- Died: before 1055 Goryeo
- Spouse: Hyeonjong of Goryeo ​(before 1024)​
- Issue: Queen Gyeongseong

Posthumous name
- Wonsun (원순, 元順; "Primary and Obedience")
- House: Gyeongju Kim clan
- Father: Kim In-wi

= Royal Consort Wonsun Suk-Bi =

11th-century Korean consort

Pure Consort Wonsun of the Gyeongju Kim clan or before called as Mistress Gyeongheungwon was a Korean Royal Consort as the 8th wife of King Hyeonjong of Goryeo and the mother of Queen Gyeongseong.

==Biography==
===Early life and background===
She was born into the Gyeongju Kim clan as the daughter of Kim In-wi. Her sister would become Yi Ja-yeon's wife and the mother of the future Queen Inye, Consort Ingyeong, and Consort Injeol.

===Palace life===
Although she was unknown when she first entered the palace, she was initially honoured as Primary Lady Gyeongheung and given the Gyeongheung Residence as her manor. In 1024 (15th year reign of Hyeonjong of Goryeo), she was given a consort's royal title, Deok-Bi. Meanwhile, her father was given a royal government position and received 300 Sik-eup.
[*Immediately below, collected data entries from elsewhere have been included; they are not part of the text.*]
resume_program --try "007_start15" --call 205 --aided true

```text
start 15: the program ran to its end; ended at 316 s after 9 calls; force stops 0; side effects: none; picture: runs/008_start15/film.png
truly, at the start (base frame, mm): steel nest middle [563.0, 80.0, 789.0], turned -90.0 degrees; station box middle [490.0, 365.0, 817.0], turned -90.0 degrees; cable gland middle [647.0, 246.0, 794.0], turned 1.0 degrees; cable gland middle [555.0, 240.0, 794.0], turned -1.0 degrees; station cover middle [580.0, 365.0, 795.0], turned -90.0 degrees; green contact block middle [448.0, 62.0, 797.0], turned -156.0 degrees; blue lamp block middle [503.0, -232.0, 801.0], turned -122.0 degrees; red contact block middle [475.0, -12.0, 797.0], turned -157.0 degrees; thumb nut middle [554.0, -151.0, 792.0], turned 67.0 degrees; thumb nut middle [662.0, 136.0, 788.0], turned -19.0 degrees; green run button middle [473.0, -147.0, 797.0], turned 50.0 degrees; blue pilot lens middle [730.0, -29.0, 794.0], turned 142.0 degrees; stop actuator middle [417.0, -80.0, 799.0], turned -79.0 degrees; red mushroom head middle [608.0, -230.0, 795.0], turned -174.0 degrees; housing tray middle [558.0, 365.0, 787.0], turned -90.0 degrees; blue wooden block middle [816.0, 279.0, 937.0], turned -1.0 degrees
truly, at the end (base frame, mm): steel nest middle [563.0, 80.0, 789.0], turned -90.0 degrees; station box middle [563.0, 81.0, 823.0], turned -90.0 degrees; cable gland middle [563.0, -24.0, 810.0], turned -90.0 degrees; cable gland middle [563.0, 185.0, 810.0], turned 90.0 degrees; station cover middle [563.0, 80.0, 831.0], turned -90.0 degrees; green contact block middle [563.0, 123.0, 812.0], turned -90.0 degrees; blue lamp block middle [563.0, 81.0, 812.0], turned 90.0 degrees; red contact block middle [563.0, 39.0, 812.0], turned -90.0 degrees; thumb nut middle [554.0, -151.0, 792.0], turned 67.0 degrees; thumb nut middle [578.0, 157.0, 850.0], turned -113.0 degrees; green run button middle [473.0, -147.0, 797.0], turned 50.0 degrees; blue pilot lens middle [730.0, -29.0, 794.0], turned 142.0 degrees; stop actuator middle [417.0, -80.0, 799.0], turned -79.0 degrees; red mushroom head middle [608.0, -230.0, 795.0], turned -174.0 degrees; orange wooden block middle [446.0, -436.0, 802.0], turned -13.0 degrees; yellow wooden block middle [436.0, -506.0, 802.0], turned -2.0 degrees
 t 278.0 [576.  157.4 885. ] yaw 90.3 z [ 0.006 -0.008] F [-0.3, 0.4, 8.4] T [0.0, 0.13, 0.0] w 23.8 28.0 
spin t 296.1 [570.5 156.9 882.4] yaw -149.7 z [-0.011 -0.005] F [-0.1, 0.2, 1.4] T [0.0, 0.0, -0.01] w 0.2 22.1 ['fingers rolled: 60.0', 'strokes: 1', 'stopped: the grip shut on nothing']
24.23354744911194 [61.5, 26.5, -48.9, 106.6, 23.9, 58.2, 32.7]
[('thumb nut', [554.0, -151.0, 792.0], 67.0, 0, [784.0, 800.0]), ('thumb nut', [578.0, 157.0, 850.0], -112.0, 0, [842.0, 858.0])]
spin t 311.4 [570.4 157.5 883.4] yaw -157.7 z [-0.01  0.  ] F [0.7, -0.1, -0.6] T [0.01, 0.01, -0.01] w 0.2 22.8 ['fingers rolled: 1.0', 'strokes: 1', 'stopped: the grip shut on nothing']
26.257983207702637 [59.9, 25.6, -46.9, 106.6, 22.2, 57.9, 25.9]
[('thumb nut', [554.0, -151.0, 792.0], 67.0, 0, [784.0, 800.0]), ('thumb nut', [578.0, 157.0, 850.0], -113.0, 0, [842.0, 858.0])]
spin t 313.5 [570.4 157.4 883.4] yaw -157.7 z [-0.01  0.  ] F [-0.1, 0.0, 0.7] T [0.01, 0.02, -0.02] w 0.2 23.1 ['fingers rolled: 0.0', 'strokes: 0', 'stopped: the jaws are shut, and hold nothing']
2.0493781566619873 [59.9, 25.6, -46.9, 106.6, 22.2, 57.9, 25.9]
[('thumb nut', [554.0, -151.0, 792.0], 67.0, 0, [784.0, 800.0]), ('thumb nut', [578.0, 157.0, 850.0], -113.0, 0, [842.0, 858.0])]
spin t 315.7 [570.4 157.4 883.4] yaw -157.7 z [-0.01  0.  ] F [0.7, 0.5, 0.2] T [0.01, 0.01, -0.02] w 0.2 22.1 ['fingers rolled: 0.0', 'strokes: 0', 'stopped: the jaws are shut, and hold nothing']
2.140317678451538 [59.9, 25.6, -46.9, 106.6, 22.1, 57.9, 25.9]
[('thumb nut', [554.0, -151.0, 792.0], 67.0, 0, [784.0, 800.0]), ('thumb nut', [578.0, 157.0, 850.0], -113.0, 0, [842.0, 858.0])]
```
With King Hyeonjong of Goryeo, she had one child, a daughter. Their daughter married her own half-brother, King Deokjong and was posthumously known as "Queen Gyeongseong".

===Funeral===
Her death date was unrecorded in Goryeosa, the main surviving text on the Goryeo period. In 1057 (11th year reign of King Munjong) however, Queen Wonmok recorded that it was said that Munjong and his ministers were discussed the deceased Queen Wonmok's funeral, alongside buried Lady Kim and Wonmok based on the example of Queen Munhwa, which Kim was presumed to die before 1055.

Even though her tomb is unknown, she was later known posthumously as Pure Consort Wonsun.